A: The rule should be off, but in most cases it doesn't matter. Connecting via services means that the pod IP will get (equivalent of) SNAT to the ip of the minion. So you never hit the docker rule. If you actually were connecting directly from a pod to a pod, that docker/iptables translation might bad... If you are trying to talk from a pod to the outside of the cluster, you may or may not want the rule...

We turn Docker iptables networking off with --iptables=false --ip-masq=false on the Docker dameon, but it should not trigger anyway.

Q: To summarize some of this, is iptables required? If so, where do the rules come from? Maybe Im missing something but I cant find the iptables service on the host so Im not sure where it even comes from.

A: yes. kube-proxy

Q: How should the service (portal) routing work?

A: Do not configure any portal routing

Q: Is the kube-proxy service only used for services?

A: Yes.

Q: Am I correct in saying that any of the minions running the proxy service can answer for portal IPs?

A: Yes.

Q: I think part of what Im missing is the distinction between portal and public IPs. A: If you configure a publicIP in a service, that address must be assigned to a real computer and must be routed to that machine which will respond to that address. The kube proxy must also be running on that machine.

Q: Are portal IPs meant to be used for inter container access? A: Yes

Q: AKA - I shouldnt be hitting them from outside the kubernetes cloud. A: Yes

Q: If that's the case then I dont need to be routing them anywhere on the physical switch layer.
A: You don't even need them ON the switch layer, the portal_ips never leave a single host.

Q: A container running on a minion can try and hit that pod through the portal IP (ENV variable too? Does this mean I need the service up before the container?). A: In kube itself, yes. Although there is some DNS integration options (skydns), which should allow for non-ENV and thus non-runtime dependent changes to services.

Q: By default, the container will hit its default gateway (the host) when looking for the portal IP. The portal IP is referenced in the iptables rule which sends that traffic to the host IP on a particular port. The kube-proxy (running locally) is listening on that port, picks up that traffic, and then load balances it round robin to a pod IP address. That pod can be running on any other host across the kubernetes cluster.

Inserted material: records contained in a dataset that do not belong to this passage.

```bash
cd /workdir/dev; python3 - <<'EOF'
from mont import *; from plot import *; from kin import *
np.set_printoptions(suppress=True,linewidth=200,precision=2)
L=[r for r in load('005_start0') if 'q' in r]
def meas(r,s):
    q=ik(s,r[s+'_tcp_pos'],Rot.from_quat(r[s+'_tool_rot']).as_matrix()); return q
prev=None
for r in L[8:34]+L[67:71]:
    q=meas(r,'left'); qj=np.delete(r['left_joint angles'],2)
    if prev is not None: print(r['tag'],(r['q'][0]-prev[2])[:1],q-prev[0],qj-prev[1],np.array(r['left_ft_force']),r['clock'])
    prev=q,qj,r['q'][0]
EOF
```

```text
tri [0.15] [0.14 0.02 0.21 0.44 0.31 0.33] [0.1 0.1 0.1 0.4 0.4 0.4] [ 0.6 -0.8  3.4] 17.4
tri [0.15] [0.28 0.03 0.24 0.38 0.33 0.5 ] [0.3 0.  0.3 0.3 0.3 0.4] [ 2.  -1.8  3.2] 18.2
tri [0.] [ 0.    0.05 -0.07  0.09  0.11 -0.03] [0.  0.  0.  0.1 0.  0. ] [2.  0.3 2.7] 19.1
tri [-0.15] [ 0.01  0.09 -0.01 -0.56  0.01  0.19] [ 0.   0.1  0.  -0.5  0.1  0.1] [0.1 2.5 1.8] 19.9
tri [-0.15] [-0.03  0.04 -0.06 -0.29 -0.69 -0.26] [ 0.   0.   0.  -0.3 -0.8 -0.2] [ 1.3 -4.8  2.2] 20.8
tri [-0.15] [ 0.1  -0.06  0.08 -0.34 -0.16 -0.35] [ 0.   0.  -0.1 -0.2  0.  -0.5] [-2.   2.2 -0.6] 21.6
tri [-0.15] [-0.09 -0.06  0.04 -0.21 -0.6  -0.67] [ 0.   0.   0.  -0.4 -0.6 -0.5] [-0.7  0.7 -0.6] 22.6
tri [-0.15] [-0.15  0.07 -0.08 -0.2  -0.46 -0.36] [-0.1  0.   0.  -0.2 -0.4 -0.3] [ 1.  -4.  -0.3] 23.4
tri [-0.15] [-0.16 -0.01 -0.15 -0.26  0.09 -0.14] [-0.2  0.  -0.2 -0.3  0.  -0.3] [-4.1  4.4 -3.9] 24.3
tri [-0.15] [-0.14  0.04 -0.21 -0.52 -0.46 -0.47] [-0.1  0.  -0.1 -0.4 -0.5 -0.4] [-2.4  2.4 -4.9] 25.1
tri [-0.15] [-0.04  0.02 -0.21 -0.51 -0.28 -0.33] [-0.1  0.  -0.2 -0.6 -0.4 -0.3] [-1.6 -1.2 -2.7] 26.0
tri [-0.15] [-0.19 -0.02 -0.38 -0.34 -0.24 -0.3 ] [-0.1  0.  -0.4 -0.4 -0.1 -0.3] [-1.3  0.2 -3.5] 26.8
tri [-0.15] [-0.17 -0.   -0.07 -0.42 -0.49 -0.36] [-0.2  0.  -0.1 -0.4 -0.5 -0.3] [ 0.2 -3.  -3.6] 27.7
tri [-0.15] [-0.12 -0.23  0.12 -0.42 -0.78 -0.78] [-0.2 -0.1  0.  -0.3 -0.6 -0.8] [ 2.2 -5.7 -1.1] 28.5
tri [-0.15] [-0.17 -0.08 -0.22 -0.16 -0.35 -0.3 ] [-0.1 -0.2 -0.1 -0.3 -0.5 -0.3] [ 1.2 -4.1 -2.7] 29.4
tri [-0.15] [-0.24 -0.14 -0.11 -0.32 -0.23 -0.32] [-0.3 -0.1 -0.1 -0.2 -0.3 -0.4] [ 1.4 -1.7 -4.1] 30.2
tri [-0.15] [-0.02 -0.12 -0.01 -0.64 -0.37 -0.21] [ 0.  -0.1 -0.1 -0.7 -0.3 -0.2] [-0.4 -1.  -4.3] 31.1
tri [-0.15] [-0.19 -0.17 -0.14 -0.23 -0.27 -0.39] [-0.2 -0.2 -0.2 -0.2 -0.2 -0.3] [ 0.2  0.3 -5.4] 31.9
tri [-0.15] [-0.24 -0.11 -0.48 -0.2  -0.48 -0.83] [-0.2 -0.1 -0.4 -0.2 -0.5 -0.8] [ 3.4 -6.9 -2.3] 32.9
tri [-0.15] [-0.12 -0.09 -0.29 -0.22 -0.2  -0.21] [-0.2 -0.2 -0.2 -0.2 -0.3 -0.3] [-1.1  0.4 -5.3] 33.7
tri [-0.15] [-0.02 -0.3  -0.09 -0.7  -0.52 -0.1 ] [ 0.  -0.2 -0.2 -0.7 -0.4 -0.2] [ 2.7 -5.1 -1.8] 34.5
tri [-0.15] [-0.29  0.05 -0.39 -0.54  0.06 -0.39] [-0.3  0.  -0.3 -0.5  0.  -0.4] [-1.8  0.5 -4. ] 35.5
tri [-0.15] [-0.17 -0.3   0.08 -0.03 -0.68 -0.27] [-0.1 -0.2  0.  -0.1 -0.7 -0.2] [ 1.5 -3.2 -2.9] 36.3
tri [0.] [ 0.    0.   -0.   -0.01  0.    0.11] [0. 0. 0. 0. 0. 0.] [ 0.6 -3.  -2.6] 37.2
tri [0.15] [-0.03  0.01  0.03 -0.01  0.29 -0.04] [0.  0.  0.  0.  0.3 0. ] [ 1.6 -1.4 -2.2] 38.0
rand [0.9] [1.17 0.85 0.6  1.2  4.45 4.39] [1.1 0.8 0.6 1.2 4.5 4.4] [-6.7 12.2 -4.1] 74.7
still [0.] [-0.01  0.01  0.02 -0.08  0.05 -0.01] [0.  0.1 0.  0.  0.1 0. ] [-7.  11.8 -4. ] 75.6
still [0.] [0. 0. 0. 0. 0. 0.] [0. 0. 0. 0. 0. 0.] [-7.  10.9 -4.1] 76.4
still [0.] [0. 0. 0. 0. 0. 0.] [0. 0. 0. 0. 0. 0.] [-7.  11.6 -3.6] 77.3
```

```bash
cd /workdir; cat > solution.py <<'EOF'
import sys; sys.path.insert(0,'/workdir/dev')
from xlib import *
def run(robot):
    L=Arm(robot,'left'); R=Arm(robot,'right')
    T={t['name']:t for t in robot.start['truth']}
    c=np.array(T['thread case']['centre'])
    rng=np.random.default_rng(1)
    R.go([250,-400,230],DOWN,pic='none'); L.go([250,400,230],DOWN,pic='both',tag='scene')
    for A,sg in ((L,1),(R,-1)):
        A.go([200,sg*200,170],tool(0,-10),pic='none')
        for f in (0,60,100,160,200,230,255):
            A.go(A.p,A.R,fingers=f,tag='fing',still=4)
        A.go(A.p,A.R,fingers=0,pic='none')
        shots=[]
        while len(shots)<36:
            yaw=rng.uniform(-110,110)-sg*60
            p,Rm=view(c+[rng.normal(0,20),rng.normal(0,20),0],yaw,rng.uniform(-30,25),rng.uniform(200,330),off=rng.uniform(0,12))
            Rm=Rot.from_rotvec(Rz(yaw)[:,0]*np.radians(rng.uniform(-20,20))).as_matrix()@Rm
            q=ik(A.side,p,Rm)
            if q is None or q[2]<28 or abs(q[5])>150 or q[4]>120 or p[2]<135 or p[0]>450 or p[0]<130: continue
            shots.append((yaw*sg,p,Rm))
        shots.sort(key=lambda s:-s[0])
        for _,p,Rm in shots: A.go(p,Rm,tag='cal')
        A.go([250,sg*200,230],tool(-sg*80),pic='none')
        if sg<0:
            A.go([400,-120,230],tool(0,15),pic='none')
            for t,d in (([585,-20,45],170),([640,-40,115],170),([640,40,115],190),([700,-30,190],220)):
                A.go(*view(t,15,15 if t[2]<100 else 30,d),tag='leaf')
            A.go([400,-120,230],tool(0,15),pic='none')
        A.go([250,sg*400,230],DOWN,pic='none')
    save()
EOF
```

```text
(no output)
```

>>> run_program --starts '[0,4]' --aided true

Is that right? Am I close?

A: Sounds good.

Q: Is the random port used by iptables and the kube-proxy just a means to track different portals? AKA, Im redirecting traffic with iptables to the same destination so I need a means to know which back end pods I should l be load balancing to?

A: Pretty much, yes, you got it. The kube proxy opens one random port for each portal. Traffic on that port will only go to the associated backends.

Q: Im now looking to use external IPs. AKA - I'd like to provide an IP accessible from outside the kubernetes cluster that users can hit to access a service. It looks like there's a 'publicIP' variable in the service definition but I think think it works the way that I think it does. I assumed I could set the public IP I wanted to use for the service (AKA, users use 10.20.30.119). It would then be my job to make sure that the IP of 10.20.30.119 got routed to a minion. That doesnt seem to be how it works. Sounds like you specify the minion IP address in the publicIP field but Im not sure what that buys me...

A: You can specify any ip you want. But it is up to you to make sure that ip routes to a machine running kube proxy and that ip is assigned to an interface on that machine. Using minion ip means these requirement are obviously met, but you can add a second ip to a minion or to some other machine running the proxy....

If you have a "real" load balancer that can forward packets to the machine, you can use that as your PublicIP. If your minions have a public IP.

Basically, every networking install is a special snowflake, so we have to defer some of it to users. We will happily receive traffic on PublicIPs, but you need to run the plumbing from "outside" to that IP.